幼馴染みと通う学校

次の日は菜月が作った朝食を食べ、午後から仕事に向かう菜月と一緒に学校に向かった。・・・円香が後ろから付いてきたけど。




「じゃあ昼、中庭でな」


「うん、わかった。お兄ちゃん」




昼食も菜月が真心こめて作った弁当である。そして学校へ着くと、俺は高等部の校舎へ、菜月は中等部の校舎へ向かう。




「で、円香。
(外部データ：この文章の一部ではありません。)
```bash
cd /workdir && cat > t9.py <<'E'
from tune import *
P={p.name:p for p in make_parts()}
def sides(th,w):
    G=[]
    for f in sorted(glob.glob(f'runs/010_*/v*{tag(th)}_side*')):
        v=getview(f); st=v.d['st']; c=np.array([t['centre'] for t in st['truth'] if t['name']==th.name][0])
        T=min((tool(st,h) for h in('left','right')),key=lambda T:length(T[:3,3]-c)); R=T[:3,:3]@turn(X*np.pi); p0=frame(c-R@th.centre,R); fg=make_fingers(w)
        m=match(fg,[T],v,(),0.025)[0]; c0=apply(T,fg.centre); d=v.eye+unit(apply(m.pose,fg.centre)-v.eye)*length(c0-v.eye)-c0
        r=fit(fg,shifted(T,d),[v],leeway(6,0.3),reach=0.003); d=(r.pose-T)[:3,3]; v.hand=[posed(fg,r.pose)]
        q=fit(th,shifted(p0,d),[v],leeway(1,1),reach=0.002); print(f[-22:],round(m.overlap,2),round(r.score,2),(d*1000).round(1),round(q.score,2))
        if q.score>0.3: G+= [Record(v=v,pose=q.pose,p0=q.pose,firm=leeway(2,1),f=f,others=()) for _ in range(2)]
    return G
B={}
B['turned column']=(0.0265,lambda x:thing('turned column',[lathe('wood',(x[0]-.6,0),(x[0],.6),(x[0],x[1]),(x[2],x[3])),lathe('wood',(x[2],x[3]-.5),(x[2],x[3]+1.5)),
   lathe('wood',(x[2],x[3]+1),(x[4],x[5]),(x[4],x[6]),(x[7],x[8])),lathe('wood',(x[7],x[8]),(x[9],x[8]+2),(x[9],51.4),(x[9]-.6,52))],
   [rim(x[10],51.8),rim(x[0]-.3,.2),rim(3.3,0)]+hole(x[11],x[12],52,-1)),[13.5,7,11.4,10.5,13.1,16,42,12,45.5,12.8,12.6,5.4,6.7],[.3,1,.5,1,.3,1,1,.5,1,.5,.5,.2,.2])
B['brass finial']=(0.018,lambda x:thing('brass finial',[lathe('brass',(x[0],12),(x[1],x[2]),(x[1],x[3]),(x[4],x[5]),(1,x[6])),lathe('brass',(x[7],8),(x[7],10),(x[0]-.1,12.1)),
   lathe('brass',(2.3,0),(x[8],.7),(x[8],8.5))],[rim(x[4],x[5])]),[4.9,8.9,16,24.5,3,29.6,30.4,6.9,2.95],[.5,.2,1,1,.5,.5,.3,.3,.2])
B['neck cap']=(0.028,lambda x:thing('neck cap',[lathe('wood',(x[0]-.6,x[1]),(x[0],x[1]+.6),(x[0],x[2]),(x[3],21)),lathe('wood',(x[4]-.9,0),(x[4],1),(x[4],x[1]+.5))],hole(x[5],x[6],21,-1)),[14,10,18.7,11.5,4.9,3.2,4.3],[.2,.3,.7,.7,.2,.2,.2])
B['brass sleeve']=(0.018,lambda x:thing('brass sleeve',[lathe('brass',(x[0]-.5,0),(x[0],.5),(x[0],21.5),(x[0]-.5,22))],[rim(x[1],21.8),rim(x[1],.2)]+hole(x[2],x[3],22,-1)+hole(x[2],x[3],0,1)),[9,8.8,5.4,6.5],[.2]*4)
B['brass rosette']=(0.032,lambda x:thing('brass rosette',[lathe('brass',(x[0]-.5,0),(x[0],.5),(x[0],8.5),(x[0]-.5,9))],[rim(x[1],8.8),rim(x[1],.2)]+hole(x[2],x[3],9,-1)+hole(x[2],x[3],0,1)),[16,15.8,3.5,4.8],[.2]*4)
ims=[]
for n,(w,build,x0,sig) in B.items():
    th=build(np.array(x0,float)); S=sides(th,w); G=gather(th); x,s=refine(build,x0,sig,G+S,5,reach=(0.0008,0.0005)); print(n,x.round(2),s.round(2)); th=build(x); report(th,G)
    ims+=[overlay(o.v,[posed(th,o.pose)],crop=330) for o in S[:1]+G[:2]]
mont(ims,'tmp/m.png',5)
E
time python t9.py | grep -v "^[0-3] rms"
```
なんでお前は朝からずっと、俺たち兄妹の後ろ付いてコソコソと歩いていたんだ?」


「だって・・・私、彰人のこと大好きだし、菜月ちゃんも可愛いし・・・って何私、何言ってるの!バカバカバカ!でも、彰人がかっこ良すぎるのが悪いんだもん・・・私は悪くないの」


「ほー、天下のアイドル様も男には敵わない訳ですかー」


「ええ、そうよ!私、彰人のこと大好きなんだもん・・・って、何言ってるの私!前言撤回!彰人のバカ!アホ!女たらし!」


「おぅぁ!危ねぇって!てか、何で怒ってんだよ!!」




円香が顔を紅潮させて、ものすごい剣幕で殴りかかってきたのだ。俺は一目散で走り出し、教室に駆け込む。しかし、円香も負けじと俺を目掛けて追いかけるのだ。




「バカバカバカ!もう知らない!」




俺が受け身をとり何とかかわすと、円香は興奮が冷め、我に返る。そして咳払いをし、俺の方にニッコリと少し怖い笑顔を向けてきた。




「ゴホン。彰人?この事は全てさっぱり忘れるのよ?いいわね?」


「・・・はい。もちろんです」




しかし、ここは教室。俺と円香だけしかいないという状況ではなく、この時すでに多くの同級生が姿を見せていた。当然、クラスメイトの視線は俺たち2人に向けてくる。




「しっかし、梅沢くんと小野寺さん、ラッブラブですなー」


「さすが幼なじみカップル。熱いですねー」


「でも円香ちゃん、熱愛発覚じゃん!」




結局この日は1時間目からずっと、クラスメイトの目は俺たち2人に向けられていた。